"No fear, no fear," replied her hostess, and as Clodagh sat down in the comfortable chintz-covered old armchair—the landlady's own, which she drew forward for the unexpected guest—the girl gave a sigh of content. "It is nice and cool in here," she said, "and I am so tired already and so thirsty. I wish I were going to stay here for a bit."

"Indeed and I wish it too, Miss, and it's our best we'd do to make you comfortable," said the dame, as she bustled about to make the tea, which she fetched from the kitchen hard by, and to cut some tempting slices of bread and butter. "But travelling's very pleasant, some folks say. There's an old lady not far from here—that's to say, her own home is—but she's for ever on the go. They do say as she's been all over the world, and old as she is, she seldom rests."

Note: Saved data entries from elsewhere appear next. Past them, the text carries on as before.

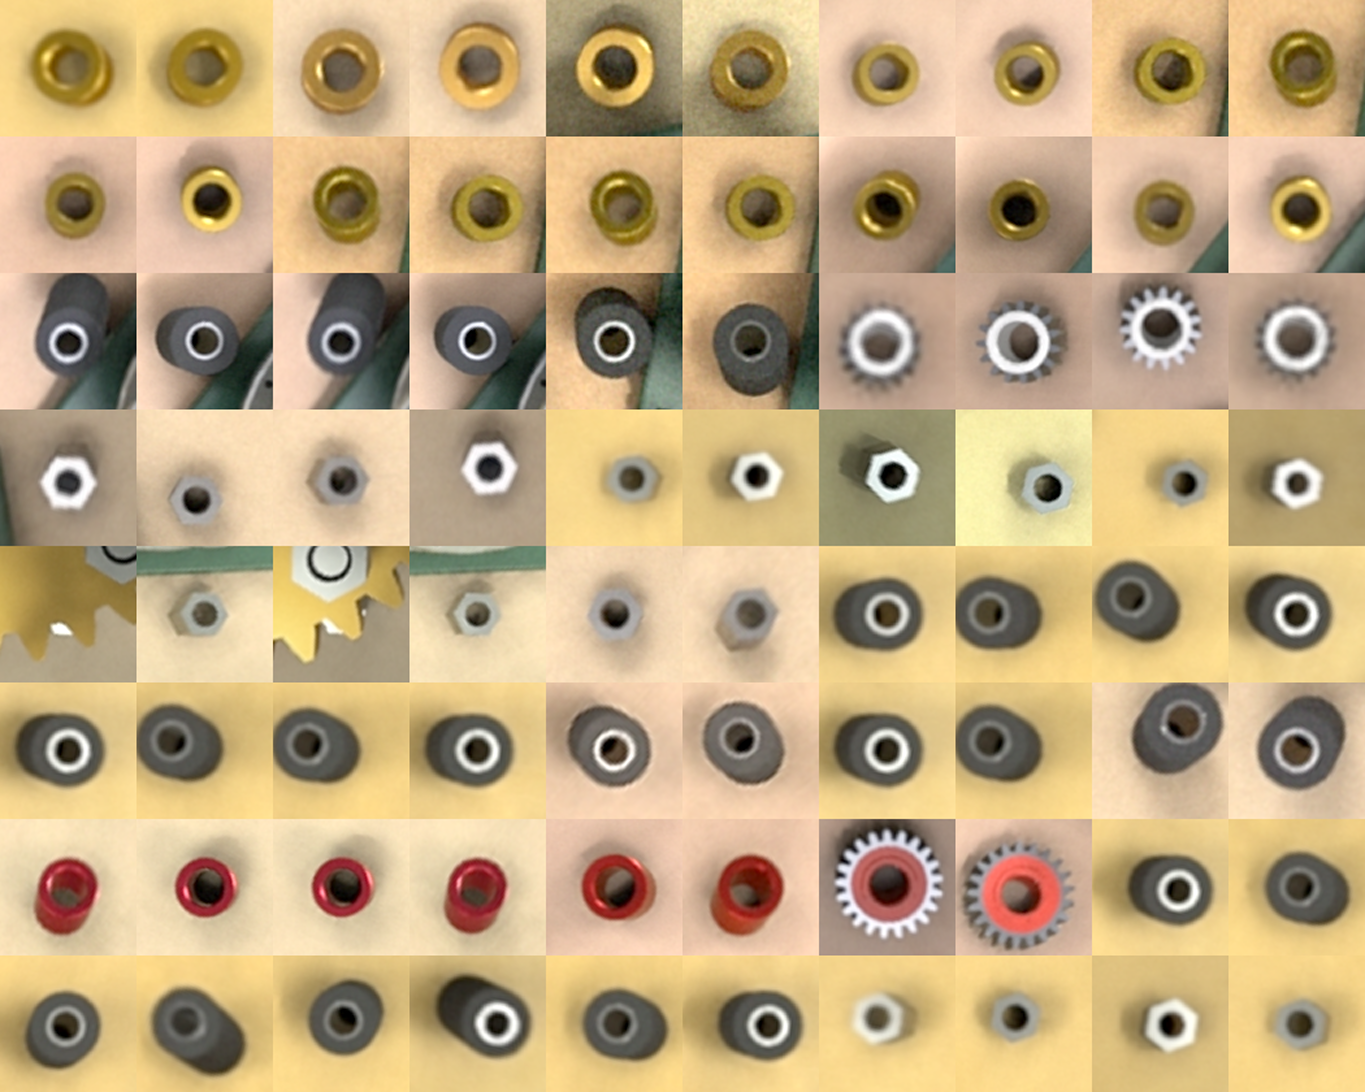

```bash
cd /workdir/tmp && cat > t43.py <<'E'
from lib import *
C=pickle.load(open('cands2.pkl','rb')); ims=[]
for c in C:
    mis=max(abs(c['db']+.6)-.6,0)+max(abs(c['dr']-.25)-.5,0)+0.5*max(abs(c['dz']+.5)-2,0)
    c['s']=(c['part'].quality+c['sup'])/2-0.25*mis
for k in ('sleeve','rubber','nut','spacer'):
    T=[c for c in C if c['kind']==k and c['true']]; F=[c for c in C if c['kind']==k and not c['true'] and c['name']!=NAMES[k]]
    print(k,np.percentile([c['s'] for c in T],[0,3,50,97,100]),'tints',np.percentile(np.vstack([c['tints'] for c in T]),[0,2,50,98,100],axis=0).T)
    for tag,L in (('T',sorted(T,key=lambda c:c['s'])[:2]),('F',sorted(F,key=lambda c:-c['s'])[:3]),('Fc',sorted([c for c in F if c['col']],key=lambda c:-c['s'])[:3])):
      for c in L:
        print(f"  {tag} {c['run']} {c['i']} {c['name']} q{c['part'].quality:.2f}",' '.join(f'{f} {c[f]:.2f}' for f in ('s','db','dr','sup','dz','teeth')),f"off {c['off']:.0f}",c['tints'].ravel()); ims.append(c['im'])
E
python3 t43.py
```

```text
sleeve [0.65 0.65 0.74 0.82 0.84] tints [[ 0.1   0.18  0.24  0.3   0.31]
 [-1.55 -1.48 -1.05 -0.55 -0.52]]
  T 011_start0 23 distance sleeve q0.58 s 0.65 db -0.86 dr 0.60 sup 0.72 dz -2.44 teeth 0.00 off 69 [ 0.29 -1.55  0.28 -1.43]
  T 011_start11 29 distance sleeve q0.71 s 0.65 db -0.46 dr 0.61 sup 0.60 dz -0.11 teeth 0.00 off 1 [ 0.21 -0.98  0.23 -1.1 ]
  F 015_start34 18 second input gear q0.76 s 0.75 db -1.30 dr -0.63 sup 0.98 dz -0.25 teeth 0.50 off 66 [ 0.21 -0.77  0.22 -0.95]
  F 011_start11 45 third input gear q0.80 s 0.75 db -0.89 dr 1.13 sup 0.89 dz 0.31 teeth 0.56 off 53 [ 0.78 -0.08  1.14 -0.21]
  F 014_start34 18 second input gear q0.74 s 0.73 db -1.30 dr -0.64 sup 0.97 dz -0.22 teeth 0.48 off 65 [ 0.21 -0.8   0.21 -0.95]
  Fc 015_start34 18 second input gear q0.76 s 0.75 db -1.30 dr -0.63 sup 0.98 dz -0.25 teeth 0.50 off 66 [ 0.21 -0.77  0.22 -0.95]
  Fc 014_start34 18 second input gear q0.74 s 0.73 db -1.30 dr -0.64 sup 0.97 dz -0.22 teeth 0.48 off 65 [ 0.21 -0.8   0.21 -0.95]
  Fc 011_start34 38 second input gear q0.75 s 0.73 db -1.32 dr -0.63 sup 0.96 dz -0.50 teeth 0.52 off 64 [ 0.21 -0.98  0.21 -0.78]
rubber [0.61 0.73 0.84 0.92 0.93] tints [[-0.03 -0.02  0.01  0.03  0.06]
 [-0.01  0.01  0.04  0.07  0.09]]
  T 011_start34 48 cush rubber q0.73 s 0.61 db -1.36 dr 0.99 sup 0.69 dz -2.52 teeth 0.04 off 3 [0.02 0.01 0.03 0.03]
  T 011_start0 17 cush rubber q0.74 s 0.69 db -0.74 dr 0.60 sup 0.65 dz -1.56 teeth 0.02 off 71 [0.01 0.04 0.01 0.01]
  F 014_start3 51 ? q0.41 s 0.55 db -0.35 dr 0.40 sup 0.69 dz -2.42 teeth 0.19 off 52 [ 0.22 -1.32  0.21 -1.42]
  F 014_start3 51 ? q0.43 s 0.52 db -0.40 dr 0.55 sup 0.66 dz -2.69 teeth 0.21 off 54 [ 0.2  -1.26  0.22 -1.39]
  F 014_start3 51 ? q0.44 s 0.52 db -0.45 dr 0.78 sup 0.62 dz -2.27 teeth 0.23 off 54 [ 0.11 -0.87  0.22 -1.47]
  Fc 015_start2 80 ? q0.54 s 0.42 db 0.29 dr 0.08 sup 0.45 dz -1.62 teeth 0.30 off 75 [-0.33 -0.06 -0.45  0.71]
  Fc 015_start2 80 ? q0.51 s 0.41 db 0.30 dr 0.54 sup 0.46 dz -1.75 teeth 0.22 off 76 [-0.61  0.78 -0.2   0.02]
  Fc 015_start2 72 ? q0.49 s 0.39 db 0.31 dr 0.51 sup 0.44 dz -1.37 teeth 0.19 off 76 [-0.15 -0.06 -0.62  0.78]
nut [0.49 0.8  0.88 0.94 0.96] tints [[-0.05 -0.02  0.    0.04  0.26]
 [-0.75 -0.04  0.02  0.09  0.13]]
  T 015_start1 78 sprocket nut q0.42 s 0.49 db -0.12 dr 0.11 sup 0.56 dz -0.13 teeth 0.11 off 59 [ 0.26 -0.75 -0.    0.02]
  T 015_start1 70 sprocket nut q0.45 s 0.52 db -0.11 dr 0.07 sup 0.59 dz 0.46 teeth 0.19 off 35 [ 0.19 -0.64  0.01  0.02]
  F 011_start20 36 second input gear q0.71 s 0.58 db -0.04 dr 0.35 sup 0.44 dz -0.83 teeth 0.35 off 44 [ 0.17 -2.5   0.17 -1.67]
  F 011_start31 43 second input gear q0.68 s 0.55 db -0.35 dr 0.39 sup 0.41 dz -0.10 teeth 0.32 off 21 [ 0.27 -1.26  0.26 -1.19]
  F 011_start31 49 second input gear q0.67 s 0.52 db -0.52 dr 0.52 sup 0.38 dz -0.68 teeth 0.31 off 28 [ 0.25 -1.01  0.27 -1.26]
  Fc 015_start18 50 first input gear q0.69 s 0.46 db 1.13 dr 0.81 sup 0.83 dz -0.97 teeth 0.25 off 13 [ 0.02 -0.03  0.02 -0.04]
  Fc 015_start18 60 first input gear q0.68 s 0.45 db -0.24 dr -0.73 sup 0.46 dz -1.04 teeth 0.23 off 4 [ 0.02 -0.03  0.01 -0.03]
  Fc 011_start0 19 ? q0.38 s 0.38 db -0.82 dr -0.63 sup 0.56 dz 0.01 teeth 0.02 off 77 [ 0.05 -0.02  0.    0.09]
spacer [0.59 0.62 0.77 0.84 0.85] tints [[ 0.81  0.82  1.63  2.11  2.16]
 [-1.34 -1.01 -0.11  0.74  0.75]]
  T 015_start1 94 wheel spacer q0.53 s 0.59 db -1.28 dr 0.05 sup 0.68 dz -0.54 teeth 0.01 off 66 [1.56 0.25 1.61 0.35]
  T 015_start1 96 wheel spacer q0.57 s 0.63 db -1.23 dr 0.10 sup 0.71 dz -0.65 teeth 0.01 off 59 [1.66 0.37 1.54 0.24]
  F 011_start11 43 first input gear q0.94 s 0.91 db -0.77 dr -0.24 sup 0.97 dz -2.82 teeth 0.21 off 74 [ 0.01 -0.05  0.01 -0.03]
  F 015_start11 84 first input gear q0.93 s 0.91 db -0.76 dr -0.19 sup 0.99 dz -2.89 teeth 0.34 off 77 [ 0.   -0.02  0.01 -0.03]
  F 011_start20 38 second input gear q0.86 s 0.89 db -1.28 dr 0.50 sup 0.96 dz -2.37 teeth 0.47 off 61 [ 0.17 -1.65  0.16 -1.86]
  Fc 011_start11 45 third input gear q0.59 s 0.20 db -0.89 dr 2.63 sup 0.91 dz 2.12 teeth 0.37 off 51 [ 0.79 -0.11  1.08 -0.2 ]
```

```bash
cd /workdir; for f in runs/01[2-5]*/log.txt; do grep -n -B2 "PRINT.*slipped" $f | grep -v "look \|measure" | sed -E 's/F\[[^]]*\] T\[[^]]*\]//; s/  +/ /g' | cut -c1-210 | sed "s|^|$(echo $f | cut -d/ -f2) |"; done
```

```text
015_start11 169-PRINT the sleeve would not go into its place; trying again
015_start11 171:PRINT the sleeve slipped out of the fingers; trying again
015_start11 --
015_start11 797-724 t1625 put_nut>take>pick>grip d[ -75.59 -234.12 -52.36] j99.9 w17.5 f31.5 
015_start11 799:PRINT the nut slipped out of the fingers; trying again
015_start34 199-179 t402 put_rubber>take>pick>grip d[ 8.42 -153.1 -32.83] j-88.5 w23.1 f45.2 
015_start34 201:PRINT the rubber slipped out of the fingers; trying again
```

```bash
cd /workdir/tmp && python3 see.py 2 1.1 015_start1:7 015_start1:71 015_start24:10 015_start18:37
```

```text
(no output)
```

"Is she so very old?" asked Clodagh.

"No one knows," was the mysterious reply. "My husband's mother, and she's no chicken as you can fancy, remembers her as quite aged when she was young. But she never seems to get no older. Some say she was spirited away by the good folk when she was a baby and that she's got a fairy's life—indeed there's some that will have it she's not really one of us at all."

Clodagh, by this time refreshed by the tea, sat up eagerly. "Oh," she exclaimed, "I'm so glad you talk of the good folk. I thought it was only at home—in Ireland, I mean, that people still believed in them."

"Dear me, no," said her hostess, with a smile. "Maybe in the big towns you never hear of them nowadays, and no wonder. They can't abide noise and bustle and dirt. But in these parts, oh dear yes. I've heard tell of them all my life, I know, and of their tricksy ways. They can be the best of friends, but, my word! if they take offence they can worry one's life out."

Clodagh was listening with all her ears. Her eyes had grown brighter, and some colour had come into her cheeks, with the mere mention of fairy folk, so familiar to her since her infancy.

"Oh," she said with a little sigh, "what you say does make me wish still more that I could stay here a few days and get rested, and you would tell me stories, as my dear old nurse used to do."

"That I would," said the landlady, "and indeed I wish you could stay to hear them. Not that I've ever really come across the fairies—brownies and pixies, they call them in some parts—myself, nor even set eyes on one of them—unless indeed——" and here she stopped abruptly, lowering her voice.

"Unless what?" asked Clodagh. "Do tell me."